Wang J
Institute of Zoology, Zoological Society of London, London, NW1 4RY, UK.
Mol Ecol. 2015 Jul;24(14):3546-58. doi: 10.1111/mec.13204. Epub 2015 May 14.
The widely applied genetic differentiation statistics F(ST) and G(ST) have recently been criticized for underestimating differentiation when applied to highly polymorphic markers such as microsatellites. New statistics claimed to be unaffected by marker polymorphisms have been proposed and advocated to replace the traditional F(ST) and G(ST). This study shows that G(ST) gives accurate estimates and underestimates of differentiation when demographic factors are more and less important than mutations, respectively. In the former case, all markers, regardless of diversity (H(S)), have the same G(ST) value in expectation and thus give replicated estimates of differentiation. In the latter case, markers of higher H(S) have lower G(ST) values, resulting in a negative, roughly linear correlation between G(ST) and H(S) across loci. I propose that the correlation coefficient between G(ST) and H(S) across loci, r(GH), can be used to distinguish the two cases and to detect mutational effects on G(ST). A highly negative and significant r(GH), when coupled with highly variable G(ST) values among loci, would reveal that marker G(ST) values are affected substantially by mutations and marker diversity, underestimate population differentiation, and are not comparable among studies, species and markers. Simulated and empirical data sets are used to check the power and statistical behaviour, and to demonstrate the usefulness of the correlation analysis.

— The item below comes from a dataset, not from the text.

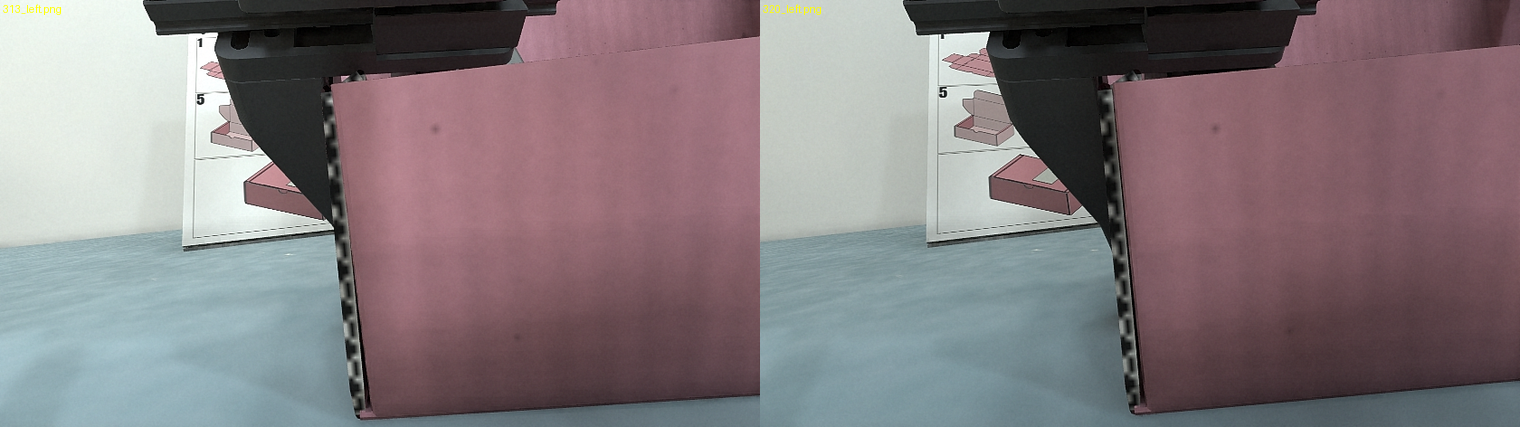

广泛应用的遗传分化统计量F(ST)和G(ST)最近受到批评,因为当应用于高度多态性标记(如微卫星)时,它们会低估分化程度。有人提出并主张采用据称不受标记多态性影响的新统计量来取代传统的F(ST)和G(ST)。本研究表明,当人口统计学因素分别比突变重要程度低和高时,G(ST)会分别给出准确的分化估计值和低估的分化估计值。在前一种情况下,所有标记,无论多样性(H(S))如何,预期的G(ST)值都相同,因此能给出重复的分化估计值。在后一种情况下,H(S)较高的标记具有较低的G(ST)值,导致跨位点的G(ST)与H(S)之间呈负的、大致线性的相关性。我提出,跨位点的G(ST)与H(S)之间的相关系数r(GH)可用于区分这两种情况,并检测突变对G(ST)的影响。当高度负且显著的r(GH)与位点间高度可变的G(ST)值相结合时,将表明标记的G(ST)值受到突变和标记多样性的显著影响,低估了种群分化,并且在不同研究、物种和标记之间不可比。使用模拟和实证数据集来检验功效和统计行为,并证明相关分析的有用性。